Tratarán de demostrar que el sello puede ser algo más que un papelito impreso en dónde se pone la cara de un prócer o imagen conmemorativa.
Yo creo que sí ! Y para mi gusto, lo demuestran con enorme alegría.
Sea como sea, sucede como en todos los órdenes de la vida… hay sellos hermosos y sellos feos.
Hay sellos bien grabados y sellos mal grabados.
Y aunque filatélicamente hablando eso no importe mucho, parte de esta labor mía, es que a quién lea esto, le empiece a importar.

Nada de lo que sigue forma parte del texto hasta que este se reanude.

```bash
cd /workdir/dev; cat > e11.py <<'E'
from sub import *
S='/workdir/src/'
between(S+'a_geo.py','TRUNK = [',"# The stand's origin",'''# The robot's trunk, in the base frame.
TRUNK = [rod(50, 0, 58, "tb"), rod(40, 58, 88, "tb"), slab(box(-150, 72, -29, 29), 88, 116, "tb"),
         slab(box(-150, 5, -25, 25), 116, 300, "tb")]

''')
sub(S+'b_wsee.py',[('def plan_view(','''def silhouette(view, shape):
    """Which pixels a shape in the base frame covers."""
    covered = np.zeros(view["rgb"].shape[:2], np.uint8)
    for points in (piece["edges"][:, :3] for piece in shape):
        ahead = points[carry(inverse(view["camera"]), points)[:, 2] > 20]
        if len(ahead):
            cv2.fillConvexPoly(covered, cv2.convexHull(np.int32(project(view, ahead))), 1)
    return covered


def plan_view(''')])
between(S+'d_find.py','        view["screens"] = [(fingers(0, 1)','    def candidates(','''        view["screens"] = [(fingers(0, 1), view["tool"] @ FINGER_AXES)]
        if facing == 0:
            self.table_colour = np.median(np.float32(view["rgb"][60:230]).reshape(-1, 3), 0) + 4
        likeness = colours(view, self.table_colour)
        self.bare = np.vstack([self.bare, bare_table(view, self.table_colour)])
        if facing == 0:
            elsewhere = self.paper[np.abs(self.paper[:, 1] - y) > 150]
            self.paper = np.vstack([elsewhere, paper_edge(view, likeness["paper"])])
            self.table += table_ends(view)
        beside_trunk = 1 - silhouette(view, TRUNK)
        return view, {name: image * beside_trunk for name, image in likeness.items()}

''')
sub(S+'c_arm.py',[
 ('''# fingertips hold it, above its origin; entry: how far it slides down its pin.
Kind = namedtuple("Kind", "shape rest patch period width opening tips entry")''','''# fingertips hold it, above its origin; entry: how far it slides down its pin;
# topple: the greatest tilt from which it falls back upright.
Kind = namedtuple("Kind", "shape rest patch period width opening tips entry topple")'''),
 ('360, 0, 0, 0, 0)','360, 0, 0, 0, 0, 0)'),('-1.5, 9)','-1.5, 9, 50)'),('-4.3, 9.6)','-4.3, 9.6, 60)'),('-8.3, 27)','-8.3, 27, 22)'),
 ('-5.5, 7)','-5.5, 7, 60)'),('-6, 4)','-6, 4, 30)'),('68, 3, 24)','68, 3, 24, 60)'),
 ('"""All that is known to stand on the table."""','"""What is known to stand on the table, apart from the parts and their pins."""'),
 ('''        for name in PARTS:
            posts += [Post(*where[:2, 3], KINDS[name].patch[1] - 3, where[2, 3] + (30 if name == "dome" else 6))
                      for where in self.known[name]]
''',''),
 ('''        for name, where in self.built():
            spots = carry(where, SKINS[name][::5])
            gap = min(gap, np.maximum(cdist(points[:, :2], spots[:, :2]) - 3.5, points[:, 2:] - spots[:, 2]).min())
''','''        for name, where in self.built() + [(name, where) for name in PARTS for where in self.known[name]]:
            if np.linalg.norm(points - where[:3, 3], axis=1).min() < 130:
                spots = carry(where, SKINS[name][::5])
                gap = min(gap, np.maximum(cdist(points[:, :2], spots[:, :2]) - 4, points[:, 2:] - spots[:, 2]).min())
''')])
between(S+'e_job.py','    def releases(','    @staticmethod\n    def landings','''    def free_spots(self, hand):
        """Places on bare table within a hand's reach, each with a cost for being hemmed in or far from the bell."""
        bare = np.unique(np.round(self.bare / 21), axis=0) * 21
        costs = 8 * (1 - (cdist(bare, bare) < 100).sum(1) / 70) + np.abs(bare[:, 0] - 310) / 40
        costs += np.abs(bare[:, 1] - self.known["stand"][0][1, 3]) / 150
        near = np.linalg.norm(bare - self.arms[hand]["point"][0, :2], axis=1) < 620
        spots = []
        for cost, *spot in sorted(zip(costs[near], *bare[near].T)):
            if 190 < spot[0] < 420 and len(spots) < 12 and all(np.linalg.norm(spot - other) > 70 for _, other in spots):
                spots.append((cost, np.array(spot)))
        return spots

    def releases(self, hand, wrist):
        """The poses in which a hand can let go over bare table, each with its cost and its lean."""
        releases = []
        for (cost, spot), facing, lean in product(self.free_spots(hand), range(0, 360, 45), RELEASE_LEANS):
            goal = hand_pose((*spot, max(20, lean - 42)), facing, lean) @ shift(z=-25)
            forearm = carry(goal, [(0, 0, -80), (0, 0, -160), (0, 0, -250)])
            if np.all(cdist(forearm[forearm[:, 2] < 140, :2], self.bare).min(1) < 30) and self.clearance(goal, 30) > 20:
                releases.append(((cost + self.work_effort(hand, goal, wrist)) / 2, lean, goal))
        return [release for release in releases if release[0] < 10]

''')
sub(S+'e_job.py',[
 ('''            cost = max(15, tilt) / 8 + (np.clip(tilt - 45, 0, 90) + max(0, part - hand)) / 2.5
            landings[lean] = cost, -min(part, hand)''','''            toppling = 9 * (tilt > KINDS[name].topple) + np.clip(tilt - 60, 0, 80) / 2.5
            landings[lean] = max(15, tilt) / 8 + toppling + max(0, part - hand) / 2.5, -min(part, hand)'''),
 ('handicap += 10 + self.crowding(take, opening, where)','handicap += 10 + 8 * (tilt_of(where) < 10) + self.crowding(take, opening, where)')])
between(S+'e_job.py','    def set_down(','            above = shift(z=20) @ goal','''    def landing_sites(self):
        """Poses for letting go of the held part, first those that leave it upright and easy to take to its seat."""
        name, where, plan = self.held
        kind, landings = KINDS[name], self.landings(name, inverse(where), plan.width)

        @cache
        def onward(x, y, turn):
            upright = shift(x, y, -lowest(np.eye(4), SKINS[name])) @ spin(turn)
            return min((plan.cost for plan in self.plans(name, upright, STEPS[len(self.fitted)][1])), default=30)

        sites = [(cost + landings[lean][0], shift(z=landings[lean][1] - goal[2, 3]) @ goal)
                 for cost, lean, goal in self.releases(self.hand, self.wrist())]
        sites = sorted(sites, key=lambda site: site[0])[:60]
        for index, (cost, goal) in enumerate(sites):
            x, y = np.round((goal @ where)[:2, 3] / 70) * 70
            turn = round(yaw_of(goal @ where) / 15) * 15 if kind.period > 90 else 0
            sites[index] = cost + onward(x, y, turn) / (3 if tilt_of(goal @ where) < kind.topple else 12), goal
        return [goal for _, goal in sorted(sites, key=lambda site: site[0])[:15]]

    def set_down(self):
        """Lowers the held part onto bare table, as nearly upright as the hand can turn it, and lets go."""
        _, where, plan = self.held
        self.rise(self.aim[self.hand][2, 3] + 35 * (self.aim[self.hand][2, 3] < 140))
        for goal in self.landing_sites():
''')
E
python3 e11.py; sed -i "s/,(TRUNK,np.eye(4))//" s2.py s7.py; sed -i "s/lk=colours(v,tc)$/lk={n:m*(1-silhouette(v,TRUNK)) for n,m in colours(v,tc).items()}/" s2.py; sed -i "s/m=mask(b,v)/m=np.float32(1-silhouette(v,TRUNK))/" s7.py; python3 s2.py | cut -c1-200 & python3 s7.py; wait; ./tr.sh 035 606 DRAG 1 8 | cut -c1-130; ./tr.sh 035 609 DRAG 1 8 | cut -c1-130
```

Eso de ver y sentir reflejada la imagen de un país en un papelito con colores no fue importante para muchos . En la República Argentina sí lo fue, casi desde el principio, en esta materia.
Para adquirir esa conciencia se necesitan años y gente "educada". Y a veces hubo demasiada prisa y rusticidad entre los administradores, impresores, y otros intermediarios, que nada sabían, ni les interesaba averiguar, sobre calidad de grabados , papeles etc.
Voy a dejar esta actitud declamatoria hacia la belleza y la buena educación porque es evidentemente exagerada y de poco entendimiento de las circunstancias históricas. Además la dejo porque, como dije anteriormente, a la gran mayoría de los filatelistas no les importa.
Como apreciará el lector, finalmente he comprendido y estoy tratando de evitar mi "rabieta histórica ".
A pesar de todo, he visto a muchos gozar con el perfecto grabado, el papel, y la deliciosa impresión de un sello. Y también he visto a otros poner énfasis sobre la belleza al hablar, por ejemplo, sobre los sellos austríacos e imagino que habrá muchos mas que también respeten esas consecuencias de la necesidad de comunicación que ha tenido siempre el hombre.
El tema eran las herramientas y continúo con el y con ellas.
Los buriles fueron diseñados para trabajos en zonas muy delicadas y pequeñas. Por lo tanto los ejecutores de esos trabajos suelen ser profesionales. Y siempre lo fueron. Nunca existieron gentes que manejaran el buril de mala manera.
Porque si lo hubieran hecho, los rastros estarían allí. Claro está que hay mejores y peores grabadores, pero en el caso de los que manejan o manejaron un buril siempre serán grabadores, ya que, sin duda es el mas directo de todos los procesos de grabado en hueco, pero también el más intratable y el que exige más control y disciplina.